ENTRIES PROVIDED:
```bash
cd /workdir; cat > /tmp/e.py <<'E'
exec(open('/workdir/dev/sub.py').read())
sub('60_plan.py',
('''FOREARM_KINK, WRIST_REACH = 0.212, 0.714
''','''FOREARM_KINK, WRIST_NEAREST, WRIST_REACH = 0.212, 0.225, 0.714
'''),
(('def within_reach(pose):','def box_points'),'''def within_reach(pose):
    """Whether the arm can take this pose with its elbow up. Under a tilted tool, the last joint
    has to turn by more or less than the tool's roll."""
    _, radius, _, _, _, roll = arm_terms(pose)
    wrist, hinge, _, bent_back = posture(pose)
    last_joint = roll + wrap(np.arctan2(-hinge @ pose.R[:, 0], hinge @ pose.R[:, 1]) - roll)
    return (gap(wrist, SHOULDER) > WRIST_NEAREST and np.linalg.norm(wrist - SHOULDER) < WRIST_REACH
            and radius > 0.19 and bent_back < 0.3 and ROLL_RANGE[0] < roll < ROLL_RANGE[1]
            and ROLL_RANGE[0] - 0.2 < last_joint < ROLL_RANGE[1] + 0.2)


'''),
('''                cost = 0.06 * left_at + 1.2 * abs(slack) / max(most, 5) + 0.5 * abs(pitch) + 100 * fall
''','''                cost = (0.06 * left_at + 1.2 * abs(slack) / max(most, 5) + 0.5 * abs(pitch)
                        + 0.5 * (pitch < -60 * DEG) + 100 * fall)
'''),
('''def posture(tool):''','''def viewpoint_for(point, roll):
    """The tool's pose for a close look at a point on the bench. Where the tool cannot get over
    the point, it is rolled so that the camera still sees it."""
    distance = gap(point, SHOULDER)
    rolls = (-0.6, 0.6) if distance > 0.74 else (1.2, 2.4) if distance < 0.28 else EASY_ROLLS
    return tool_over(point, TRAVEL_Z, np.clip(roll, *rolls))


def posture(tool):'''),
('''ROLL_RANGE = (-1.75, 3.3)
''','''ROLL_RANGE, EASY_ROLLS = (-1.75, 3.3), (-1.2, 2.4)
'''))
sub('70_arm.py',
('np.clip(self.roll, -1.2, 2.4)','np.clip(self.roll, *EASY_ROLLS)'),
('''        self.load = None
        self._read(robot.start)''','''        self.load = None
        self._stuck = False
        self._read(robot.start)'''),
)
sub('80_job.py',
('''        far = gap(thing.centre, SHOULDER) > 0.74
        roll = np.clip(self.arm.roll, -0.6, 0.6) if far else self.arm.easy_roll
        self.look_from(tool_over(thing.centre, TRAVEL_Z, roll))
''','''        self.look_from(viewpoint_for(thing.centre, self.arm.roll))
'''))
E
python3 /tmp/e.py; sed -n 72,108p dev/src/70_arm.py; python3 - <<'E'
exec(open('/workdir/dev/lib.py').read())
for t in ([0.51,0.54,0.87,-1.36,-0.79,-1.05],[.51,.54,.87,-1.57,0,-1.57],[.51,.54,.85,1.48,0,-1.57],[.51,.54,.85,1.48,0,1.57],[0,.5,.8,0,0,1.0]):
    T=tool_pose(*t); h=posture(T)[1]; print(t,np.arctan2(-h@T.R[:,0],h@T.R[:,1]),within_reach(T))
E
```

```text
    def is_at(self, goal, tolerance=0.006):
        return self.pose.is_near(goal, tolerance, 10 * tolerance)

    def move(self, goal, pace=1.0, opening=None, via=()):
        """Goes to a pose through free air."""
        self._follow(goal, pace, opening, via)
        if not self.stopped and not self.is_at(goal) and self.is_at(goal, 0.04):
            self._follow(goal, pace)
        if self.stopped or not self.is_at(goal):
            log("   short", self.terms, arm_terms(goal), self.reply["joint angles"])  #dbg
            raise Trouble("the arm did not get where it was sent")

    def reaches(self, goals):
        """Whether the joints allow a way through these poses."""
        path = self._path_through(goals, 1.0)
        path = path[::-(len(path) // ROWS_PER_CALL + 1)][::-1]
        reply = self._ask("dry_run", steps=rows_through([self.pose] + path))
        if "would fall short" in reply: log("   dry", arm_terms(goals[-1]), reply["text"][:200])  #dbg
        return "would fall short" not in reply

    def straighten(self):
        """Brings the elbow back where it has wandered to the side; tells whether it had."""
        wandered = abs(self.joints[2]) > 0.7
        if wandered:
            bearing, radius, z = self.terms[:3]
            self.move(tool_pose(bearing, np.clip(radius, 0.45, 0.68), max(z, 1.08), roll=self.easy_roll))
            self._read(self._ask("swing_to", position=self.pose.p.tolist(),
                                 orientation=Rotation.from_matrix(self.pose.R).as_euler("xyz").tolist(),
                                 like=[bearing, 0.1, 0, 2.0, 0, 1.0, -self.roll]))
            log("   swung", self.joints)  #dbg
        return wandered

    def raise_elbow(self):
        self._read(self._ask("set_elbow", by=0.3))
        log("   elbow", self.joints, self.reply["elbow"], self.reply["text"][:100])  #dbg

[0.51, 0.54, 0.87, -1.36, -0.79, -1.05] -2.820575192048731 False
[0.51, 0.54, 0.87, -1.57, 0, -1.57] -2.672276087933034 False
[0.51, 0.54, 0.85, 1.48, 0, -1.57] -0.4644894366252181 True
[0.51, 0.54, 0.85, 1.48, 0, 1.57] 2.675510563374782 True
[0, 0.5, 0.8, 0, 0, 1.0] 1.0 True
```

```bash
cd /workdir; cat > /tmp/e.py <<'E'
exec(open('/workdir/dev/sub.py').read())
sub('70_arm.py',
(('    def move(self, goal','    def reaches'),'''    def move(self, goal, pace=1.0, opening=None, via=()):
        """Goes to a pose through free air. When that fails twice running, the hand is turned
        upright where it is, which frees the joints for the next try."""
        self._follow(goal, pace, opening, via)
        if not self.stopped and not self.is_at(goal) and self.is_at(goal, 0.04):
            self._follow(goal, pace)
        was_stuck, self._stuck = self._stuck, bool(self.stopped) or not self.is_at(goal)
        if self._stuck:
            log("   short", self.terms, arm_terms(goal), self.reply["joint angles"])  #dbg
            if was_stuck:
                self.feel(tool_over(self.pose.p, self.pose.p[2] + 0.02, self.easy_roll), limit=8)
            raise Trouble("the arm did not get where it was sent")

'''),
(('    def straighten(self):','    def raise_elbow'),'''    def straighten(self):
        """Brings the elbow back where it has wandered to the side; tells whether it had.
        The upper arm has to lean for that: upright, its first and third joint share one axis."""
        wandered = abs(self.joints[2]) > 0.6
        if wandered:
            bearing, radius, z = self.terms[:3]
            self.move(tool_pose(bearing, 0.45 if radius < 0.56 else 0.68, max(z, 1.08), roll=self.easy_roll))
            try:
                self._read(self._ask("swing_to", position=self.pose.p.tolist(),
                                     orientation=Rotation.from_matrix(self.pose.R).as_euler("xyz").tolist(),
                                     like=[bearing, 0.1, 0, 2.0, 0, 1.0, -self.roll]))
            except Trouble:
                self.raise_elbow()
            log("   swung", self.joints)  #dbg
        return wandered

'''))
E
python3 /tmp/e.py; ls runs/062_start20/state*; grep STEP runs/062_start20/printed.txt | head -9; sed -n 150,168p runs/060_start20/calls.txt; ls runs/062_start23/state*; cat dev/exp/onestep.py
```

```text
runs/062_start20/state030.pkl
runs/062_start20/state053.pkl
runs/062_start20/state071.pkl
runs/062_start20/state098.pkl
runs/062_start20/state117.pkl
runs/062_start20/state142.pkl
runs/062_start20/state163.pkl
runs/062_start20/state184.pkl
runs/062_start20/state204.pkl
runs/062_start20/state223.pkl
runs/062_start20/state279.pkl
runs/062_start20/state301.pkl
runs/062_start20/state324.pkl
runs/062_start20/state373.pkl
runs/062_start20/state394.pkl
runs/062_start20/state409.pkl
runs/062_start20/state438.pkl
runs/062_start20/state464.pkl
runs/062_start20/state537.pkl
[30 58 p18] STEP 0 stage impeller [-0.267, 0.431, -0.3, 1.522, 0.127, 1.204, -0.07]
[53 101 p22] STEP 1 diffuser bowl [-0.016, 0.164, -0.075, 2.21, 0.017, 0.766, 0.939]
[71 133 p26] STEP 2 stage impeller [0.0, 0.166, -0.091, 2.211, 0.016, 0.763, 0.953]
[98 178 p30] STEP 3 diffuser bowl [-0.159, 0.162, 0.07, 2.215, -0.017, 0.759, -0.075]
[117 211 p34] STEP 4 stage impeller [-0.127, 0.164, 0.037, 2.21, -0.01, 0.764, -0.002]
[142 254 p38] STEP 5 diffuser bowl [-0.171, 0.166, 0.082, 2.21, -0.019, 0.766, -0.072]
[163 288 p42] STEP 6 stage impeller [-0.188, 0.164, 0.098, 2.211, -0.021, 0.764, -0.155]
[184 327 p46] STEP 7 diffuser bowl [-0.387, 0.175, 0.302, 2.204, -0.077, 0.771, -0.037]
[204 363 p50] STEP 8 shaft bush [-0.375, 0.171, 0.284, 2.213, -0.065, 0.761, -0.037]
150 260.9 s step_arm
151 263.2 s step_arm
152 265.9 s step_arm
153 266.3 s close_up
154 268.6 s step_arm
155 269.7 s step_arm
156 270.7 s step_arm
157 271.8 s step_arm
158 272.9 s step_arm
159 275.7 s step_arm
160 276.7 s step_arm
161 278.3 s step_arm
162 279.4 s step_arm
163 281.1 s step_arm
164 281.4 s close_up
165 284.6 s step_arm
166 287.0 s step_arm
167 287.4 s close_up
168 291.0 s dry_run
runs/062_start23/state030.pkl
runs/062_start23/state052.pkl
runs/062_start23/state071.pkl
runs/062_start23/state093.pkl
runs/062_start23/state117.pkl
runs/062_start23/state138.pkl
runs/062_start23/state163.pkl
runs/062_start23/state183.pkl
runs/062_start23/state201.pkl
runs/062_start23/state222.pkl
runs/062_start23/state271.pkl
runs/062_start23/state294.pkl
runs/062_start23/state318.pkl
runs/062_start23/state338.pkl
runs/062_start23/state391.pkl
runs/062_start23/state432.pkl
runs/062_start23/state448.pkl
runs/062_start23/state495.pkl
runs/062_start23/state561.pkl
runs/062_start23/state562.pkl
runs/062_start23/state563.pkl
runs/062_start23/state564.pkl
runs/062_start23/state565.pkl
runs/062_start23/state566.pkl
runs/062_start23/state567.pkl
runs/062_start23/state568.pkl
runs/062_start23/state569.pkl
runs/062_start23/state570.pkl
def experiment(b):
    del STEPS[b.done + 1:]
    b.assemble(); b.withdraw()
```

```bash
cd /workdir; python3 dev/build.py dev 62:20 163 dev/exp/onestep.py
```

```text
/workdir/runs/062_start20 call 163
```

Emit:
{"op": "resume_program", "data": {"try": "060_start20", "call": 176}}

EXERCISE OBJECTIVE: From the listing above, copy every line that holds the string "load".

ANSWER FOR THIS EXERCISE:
('''        self.load = None
        self._read(robot.start)''','''        self.load = None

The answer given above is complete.